Fiquei me perguntando o que leva alguém a matar um animal por esporte. Antigamente, o homem matava animais em autodefesa ou por fome. É claro que o compele caçadores esportivos hoje nada tem a ver com o que movia caçadores da era paleolítica. Hoje, caçar por esporte é uma maneira socialmente aceitável – ok, cada vez menos – para justificar o prazer de matar por matar. Isso acontece no mundo o tempo todo e dessa vez só deu treta porque o leão era conhecido. Se fosse um leão da periferia, negro, pobre e do morro, talvez fosse mais um bicho na estatística.

O que o liongate me faz pensar, na verdade, é nos leões que nós caçamos e queremos matar para equilibrar nossas faltas. É uma metáfora, claro. O único bicho que mato é barata porque senão minha mulher não consegue dormir se souber que ela escapou. Mas, sim, os nossos leões.

A vida precisa de equilíbrio psíquico. Se sobra exagero de um lado da balança é porque há uma falta que pesa no outro prato. Muito silêncio ou muito barulho sobre algo, dizia Freud, é sinal de que esse algo precisa ser ouvido. Caçar, matar um animal, sentir o prazer de tirar a vida de um bicho desnecessariamente é claramente uma compensação narcisística por alguma falta. Imagine alguém que deliberadamente mata um cachorro na rua. É lógico que isso tem o peso de algum desequilíbrio que precisa dessa overdose compensatória de gozo. Não. Isso não é normal. Se a gente pensar no processo psicodinâmico de um sujeito em paz consigo definitivamente há alguma coisa aí. Só há causa daquilo que falha.

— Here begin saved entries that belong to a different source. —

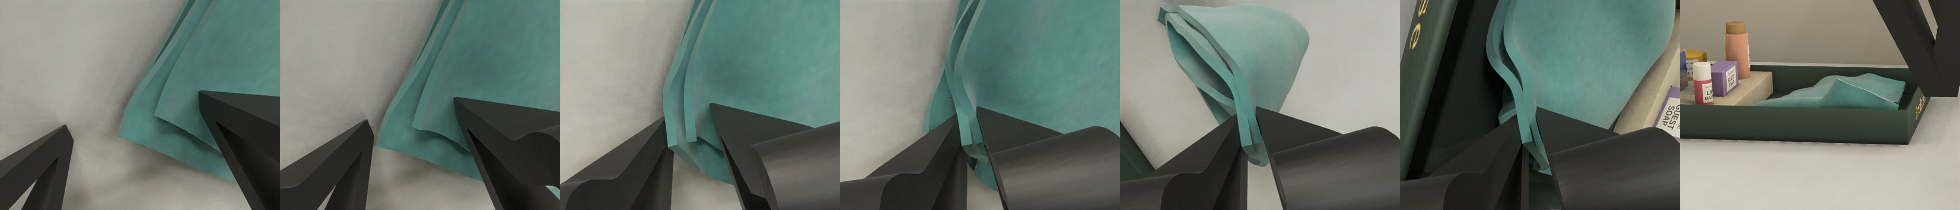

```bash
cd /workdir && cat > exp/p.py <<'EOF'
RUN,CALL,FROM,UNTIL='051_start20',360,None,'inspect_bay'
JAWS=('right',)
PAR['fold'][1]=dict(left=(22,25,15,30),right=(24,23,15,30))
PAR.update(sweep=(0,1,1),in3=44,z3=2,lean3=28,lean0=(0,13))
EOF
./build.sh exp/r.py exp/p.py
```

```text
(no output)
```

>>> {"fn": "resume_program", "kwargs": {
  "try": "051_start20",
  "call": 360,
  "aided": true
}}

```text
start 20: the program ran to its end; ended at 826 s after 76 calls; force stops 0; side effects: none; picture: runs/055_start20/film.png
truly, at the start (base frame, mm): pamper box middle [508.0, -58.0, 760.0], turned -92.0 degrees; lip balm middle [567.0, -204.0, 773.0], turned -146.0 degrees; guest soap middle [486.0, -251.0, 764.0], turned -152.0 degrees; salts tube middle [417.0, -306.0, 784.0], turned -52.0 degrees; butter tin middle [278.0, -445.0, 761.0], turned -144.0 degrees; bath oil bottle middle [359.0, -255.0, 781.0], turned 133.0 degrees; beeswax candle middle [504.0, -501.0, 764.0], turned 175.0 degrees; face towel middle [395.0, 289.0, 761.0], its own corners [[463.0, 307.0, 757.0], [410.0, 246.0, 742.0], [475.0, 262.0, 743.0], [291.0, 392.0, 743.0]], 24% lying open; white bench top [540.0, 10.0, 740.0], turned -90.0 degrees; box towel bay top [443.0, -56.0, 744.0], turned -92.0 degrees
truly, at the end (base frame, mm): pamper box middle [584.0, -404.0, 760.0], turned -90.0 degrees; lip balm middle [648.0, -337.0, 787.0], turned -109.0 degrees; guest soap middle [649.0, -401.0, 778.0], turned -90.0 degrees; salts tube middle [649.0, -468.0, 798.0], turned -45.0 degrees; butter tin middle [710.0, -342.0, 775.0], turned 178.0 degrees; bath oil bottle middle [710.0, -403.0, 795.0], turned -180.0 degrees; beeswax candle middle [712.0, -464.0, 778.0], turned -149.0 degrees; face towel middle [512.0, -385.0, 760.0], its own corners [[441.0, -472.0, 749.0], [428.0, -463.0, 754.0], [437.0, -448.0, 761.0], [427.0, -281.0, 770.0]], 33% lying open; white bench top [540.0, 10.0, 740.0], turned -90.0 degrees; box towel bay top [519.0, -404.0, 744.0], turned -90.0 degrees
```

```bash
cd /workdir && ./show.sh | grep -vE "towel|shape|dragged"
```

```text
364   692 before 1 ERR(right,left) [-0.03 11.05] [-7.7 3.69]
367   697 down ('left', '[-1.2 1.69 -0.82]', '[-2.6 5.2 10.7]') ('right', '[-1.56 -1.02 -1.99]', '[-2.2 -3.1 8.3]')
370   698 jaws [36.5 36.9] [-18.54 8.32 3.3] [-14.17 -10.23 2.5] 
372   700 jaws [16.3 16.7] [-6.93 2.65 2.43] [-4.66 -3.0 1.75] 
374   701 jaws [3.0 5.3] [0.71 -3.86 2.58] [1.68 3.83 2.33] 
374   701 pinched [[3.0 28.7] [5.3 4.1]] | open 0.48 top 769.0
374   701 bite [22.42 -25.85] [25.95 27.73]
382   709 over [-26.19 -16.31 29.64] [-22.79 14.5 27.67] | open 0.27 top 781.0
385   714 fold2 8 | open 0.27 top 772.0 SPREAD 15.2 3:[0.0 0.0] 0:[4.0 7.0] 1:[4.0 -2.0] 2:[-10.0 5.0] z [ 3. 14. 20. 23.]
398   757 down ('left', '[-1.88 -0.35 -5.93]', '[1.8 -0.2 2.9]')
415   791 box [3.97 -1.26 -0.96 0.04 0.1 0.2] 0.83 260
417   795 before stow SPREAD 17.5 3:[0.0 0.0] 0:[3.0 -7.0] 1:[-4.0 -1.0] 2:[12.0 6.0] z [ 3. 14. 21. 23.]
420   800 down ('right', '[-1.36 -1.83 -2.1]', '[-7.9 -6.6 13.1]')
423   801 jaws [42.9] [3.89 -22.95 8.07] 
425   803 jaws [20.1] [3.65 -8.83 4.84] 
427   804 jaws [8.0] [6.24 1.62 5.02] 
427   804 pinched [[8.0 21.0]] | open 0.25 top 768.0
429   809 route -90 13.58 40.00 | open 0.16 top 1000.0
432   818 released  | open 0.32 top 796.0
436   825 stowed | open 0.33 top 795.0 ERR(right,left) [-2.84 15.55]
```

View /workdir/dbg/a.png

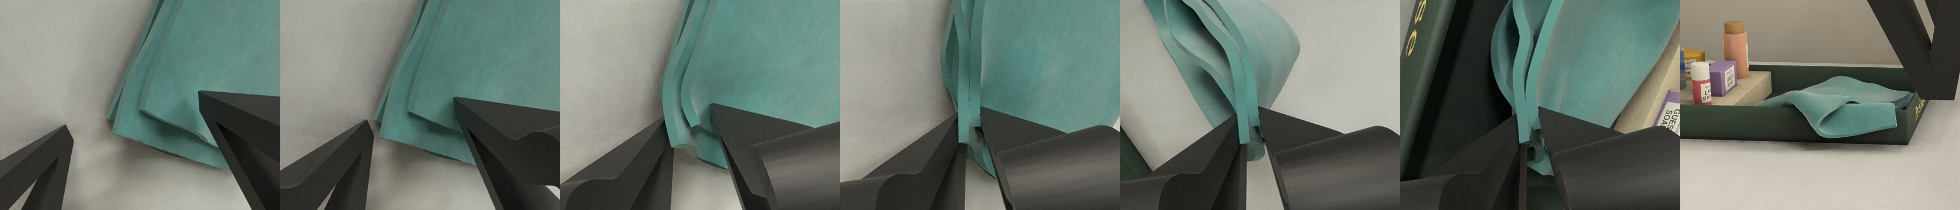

No caso de Walter Palmer, sua forma de compensar a falta – sabe-se lá qual – é matar por esporte. Há compensações menos nocivas e outras mais, tanto para o sujeito quanto para quem o circunda. No caso de muita gente, a compensação é um cair de cabeça na religiosidade ou espiritualidade. Outros vão para drogas, álcool, sexo compulsivo. Uns compram um carrão. Tem gente que se entope de chocolate ou de sorvete. Tem gente que para de comer ou vomita o que come. Pessoas limpam casas compulsivamente para dar conta de sujeiras psíquicas. Alguns exercitam a pedofilia, o sexismo, a violência física contra si ou contra os outros. Un outros destilam ódio gratuito nas redes sociais contra a Dilma ou o Lula. Tem gente que se mete de corpo e alma em campanhas sociais, ONGs, coletivos. Tem umas pessoas que viram the great outdoors e vão mochilar pelo mundo ad eternum, postando suas fotos de braços abertos na montanha para o mundo dar like. Tem gente que escreve. Há todos os tipos de leões para matar.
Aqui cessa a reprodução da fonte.